Friday, August 8, 2014

An Update on the Sofa Project

I have to say that I have learned a lot about furniture restoration and it is probably not the career that I want to pursue.  As I think about it this is actually my second sofa project; last year, I took our old sofa and recovered it for my daughter to take to college.  It was a completely different type of restoration from staining a leather sofa, but still not one I want repeat. Just like the current project, I'm glad I did it, but once was enough.

My leather sofa is coming along much slower than I anticipated.  I always seem to have a much more optimistic outlook on projects than I should.  Yesterday I worked on the sofa for about 4 hours.  These were the most challenging hours I have spent on the project.  I had to stain the back cushions, which are not removable, and to get to all the seams and crevices in the cushions took major maneuvering, but I did it.  Only half of a cushion to go!  Only one problem, I think I had almost as much stain on me as the sofa!  When my daughter walked in the house that evening the first words out of her mouth were "What happened to you!"  I did seem to have nice brown spots all over my arms and legs and somehow even managed to get a nice spot on my face.  Everyone who has seen it has positive comments, so that is good.  I even have a friend who said together we might tackle her sofas too.  The only one who is a little apprehensive is my dog.  She normally spends her mornings perched on the back of the sofa like a cat watching the birds and squirrels outside and I have definitely disrupted her routine.  She keeps looking at it, but won't get near it.  I guess she doesn't like the new color.
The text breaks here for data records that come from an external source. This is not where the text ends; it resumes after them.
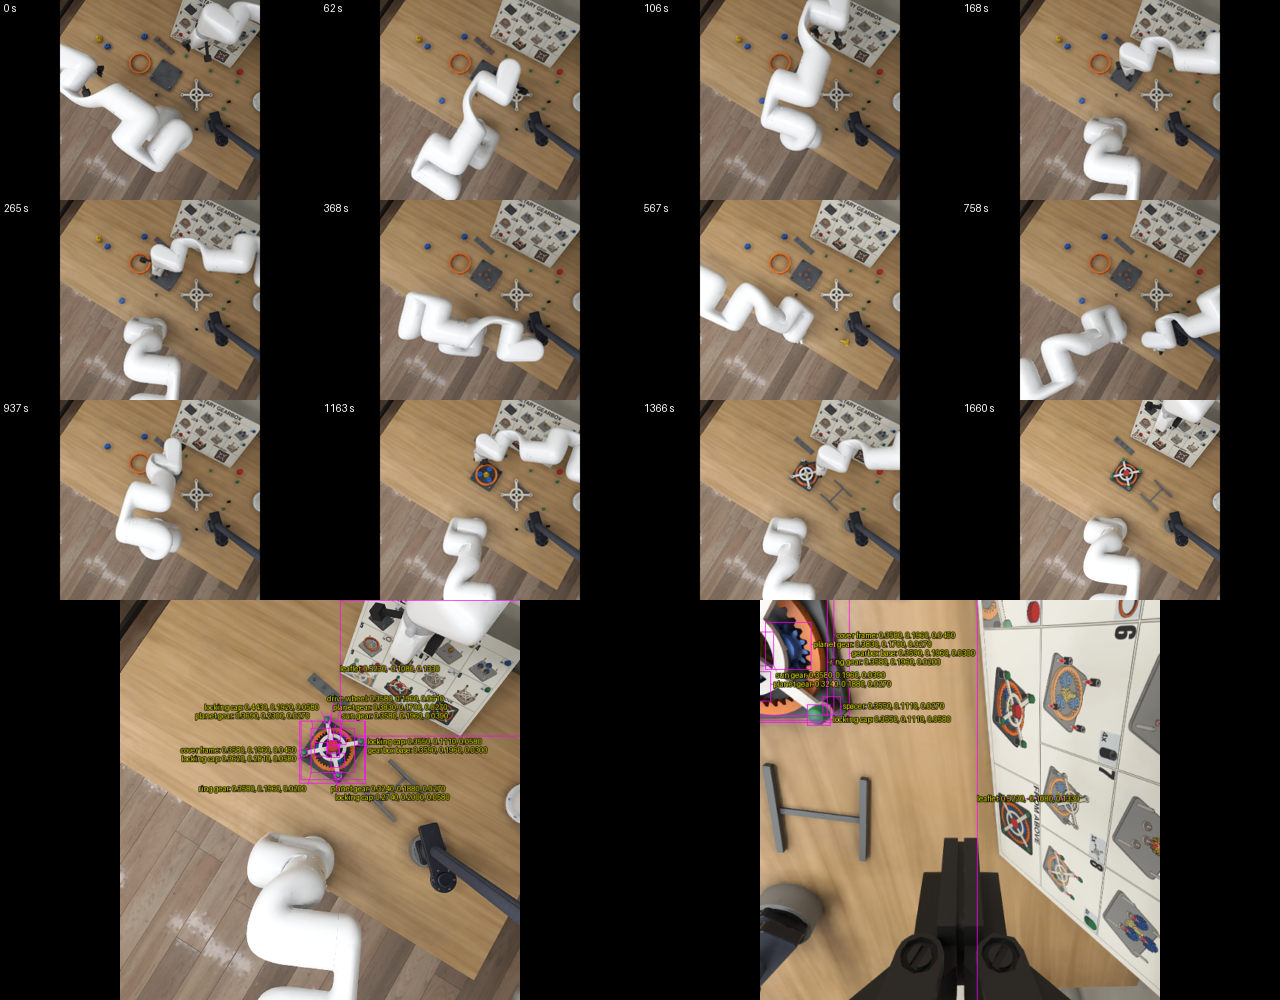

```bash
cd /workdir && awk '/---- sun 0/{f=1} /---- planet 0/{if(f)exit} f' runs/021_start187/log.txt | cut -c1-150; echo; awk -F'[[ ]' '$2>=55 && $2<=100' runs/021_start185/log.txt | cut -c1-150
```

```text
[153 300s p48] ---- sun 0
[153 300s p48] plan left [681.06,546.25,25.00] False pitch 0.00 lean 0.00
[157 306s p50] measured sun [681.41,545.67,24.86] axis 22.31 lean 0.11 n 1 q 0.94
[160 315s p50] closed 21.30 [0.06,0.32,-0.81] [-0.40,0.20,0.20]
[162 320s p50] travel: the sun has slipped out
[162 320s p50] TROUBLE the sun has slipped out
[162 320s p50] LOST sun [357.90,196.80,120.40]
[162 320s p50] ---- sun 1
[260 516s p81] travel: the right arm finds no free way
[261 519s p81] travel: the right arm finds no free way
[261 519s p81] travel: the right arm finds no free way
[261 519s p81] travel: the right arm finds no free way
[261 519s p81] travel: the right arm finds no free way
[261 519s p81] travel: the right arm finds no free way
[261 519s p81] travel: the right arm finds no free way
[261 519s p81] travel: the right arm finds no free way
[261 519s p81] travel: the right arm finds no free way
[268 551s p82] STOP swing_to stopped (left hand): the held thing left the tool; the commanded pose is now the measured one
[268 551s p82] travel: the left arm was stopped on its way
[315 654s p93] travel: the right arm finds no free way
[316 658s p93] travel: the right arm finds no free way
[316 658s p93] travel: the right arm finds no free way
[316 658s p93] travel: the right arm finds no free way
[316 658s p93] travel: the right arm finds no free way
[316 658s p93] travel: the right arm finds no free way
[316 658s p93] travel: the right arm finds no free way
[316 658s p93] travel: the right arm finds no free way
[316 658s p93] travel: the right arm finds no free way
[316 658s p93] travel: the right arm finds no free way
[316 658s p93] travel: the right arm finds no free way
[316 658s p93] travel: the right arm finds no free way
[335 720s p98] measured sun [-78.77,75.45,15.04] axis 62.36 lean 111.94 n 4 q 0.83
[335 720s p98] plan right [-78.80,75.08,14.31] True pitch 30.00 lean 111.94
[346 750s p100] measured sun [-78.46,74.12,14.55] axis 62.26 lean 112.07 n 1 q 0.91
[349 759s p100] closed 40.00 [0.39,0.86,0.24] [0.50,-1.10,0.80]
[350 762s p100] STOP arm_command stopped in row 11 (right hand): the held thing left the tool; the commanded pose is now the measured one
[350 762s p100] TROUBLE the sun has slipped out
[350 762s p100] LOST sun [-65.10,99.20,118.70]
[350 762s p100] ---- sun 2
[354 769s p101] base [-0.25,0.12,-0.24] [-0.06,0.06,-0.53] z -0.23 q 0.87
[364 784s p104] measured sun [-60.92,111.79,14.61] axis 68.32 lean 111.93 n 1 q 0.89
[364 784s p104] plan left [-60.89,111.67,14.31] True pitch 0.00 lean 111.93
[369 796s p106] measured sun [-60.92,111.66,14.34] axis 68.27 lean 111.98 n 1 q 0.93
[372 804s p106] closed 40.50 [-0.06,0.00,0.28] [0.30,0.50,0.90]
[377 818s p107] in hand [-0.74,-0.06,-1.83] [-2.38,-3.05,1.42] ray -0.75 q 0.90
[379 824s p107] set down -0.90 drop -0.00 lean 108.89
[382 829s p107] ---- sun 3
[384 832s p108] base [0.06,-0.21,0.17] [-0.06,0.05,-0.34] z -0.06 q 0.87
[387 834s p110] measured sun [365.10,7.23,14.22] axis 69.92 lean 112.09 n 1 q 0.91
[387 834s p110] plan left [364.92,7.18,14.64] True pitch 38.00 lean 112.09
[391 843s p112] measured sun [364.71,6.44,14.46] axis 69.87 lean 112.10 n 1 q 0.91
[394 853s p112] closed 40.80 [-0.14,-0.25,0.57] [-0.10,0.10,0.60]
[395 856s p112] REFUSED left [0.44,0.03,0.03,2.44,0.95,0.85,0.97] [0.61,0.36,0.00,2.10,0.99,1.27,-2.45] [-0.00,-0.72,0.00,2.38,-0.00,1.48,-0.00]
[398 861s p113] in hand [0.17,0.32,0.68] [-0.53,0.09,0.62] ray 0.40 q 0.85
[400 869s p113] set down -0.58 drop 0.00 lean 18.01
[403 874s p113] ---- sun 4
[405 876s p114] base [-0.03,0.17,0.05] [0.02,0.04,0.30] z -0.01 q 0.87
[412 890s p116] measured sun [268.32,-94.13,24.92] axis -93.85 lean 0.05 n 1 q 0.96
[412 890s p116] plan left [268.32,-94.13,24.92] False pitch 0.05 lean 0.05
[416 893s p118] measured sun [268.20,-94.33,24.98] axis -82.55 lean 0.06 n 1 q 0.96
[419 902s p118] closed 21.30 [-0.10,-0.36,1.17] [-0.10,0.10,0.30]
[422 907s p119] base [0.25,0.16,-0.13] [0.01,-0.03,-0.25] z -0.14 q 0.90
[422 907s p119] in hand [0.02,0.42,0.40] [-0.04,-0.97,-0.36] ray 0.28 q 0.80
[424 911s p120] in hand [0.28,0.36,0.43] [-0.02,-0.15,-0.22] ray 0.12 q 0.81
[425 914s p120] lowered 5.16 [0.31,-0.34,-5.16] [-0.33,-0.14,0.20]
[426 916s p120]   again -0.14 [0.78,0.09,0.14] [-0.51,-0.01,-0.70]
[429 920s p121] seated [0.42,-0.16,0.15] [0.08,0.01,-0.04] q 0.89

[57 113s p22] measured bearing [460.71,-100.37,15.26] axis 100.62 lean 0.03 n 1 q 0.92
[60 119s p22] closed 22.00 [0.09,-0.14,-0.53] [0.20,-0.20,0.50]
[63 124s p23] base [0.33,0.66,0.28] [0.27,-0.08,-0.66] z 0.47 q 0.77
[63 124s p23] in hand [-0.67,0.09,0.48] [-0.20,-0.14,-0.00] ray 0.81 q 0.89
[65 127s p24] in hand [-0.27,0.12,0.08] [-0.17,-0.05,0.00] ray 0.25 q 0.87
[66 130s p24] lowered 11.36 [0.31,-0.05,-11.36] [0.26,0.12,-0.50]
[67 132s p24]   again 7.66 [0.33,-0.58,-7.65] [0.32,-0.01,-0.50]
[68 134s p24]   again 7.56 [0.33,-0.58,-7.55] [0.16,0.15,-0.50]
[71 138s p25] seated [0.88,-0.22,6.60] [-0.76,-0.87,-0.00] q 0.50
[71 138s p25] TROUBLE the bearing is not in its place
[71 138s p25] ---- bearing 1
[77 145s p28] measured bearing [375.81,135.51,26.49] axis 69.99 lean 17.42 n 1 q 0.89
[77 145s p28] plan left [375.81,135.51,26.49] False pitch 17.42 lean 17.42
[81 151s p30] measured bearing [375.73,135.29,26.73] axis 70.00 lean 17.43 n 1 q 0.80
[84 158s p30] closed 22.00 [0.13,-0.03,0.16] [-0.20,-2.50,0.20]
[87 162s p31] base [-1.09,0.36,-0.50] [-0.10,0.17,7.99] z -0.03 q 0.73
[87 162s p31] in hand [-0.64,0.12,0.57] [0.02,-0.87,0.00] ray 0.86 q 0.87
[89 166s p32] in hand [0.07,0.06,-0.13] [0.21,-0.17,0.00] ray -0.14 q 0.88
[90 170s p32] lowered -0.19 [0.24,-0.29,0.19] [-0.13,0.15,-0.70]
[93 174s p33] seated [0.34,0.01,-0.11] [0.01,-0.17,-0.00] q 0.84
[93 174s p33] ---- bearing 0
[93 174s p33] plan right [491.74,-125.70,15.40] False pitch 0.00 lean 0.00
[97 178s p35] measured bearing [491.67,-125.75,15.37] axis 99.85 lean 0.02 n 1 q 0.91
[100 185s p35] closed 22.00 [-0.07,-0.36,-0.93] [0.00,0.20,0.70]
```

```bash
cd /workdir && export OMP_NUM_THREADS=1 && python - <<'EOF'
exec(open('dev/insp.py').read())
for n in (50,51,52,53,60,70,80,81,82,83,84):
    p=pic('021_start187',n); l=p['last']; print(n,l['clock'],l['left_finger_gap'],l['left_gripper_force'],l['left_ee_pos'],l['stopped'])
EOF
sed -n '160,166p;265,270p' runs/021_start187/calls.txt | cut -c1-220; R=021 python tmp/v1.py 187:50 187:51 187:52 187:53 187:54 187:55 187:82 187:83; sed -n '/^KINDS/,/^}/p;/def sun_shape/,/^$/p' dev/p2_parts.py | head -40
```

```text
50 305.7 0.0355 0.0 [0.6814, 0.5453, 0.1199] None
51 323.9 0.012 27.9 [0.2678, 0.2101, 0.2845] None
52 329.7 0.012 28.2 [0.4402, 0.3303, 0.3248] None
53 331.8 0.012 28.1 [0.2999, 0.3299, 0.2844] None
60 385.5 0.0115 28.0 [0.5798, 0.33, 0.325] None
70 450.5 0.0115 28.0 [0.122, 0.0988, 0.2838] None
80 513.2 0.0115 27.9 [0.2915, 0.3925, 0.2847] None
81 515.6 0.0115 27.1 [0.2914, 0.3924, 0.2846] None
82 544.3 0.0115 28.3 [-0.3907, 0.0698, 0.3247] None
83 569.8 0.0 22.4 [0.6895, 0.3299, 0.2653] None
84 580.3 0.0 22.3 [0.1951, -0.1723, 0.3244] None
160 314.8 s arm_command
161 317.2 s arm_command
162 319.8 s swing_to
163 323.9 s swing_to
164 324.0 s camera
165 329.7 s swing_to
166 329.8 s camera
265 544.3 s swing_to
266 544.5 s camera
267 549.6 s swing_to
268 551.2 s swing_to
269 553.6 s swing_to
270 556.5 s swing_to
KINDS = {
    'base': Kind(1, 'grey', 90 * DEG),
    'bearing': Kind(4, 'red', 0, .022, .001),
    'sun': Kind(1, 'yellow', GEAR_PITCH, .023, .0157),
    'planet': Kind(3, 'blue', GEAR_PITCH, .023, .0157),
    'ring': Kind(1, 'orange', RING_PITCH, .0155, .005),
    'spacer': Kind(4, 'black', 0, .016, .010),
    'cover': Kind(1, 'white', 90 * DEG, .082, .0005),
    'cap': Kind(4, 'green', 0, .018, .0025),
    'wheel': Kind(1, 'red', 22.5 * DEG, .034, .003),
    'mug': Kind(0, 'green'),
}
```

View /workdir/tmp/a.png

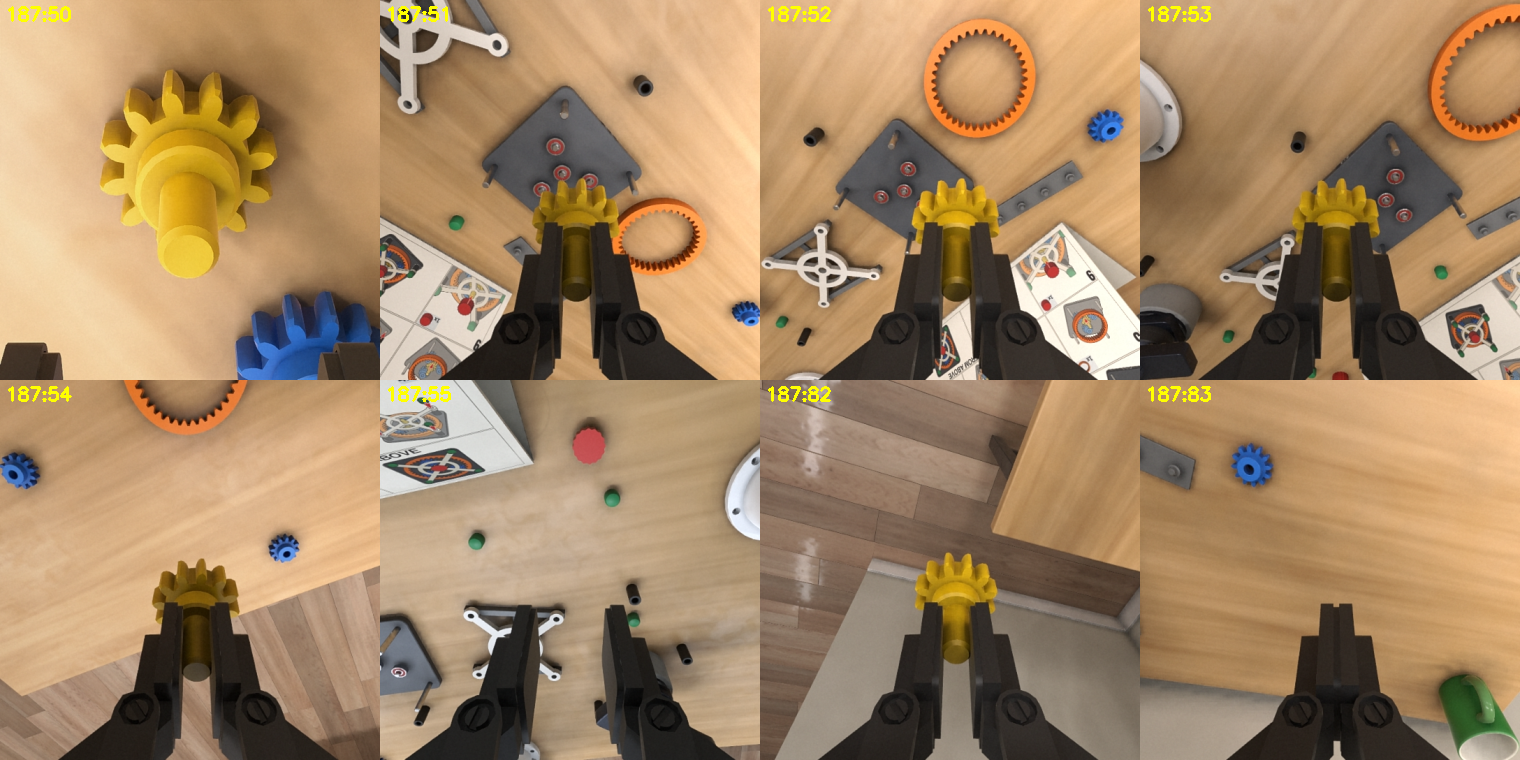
Today was a different day.  I got up and scrubbed all the stain from my limbs to look presentable because I had a job interview.   As it turns out, I wish I had not bothered because it was more discouraging than ever.  A business associate of my husbands had said that he was looking for an inside sales engineer.  My husband asked him if he minded if I sent him my resume.  He called me and asked me to come for an interview.  I guess that he thought he was doing my husband a favor by being nice to me, I'm not really sure.  I got to the interview and we talked for about 10 minutes about his job, what he was looking for, and my qualifications when all of the sudden he stopped and told me that he need to be truly honest with me; he said he really had no openings and had done all of his hiring prior to talking with me.  He spent the next 40 minutes telling me what a nice person I was and that the right thing will come along.  I tried to stay engaged in the conversation and listen to stories about his family and his suggestions on where I should try to look for a job, but the whole time I just keep wondering why he would waste his time and mine.  I really wish he hadn't even bothered, but I guess it might have made him feel like he was doing something good so at least one of us got some benefit from it. 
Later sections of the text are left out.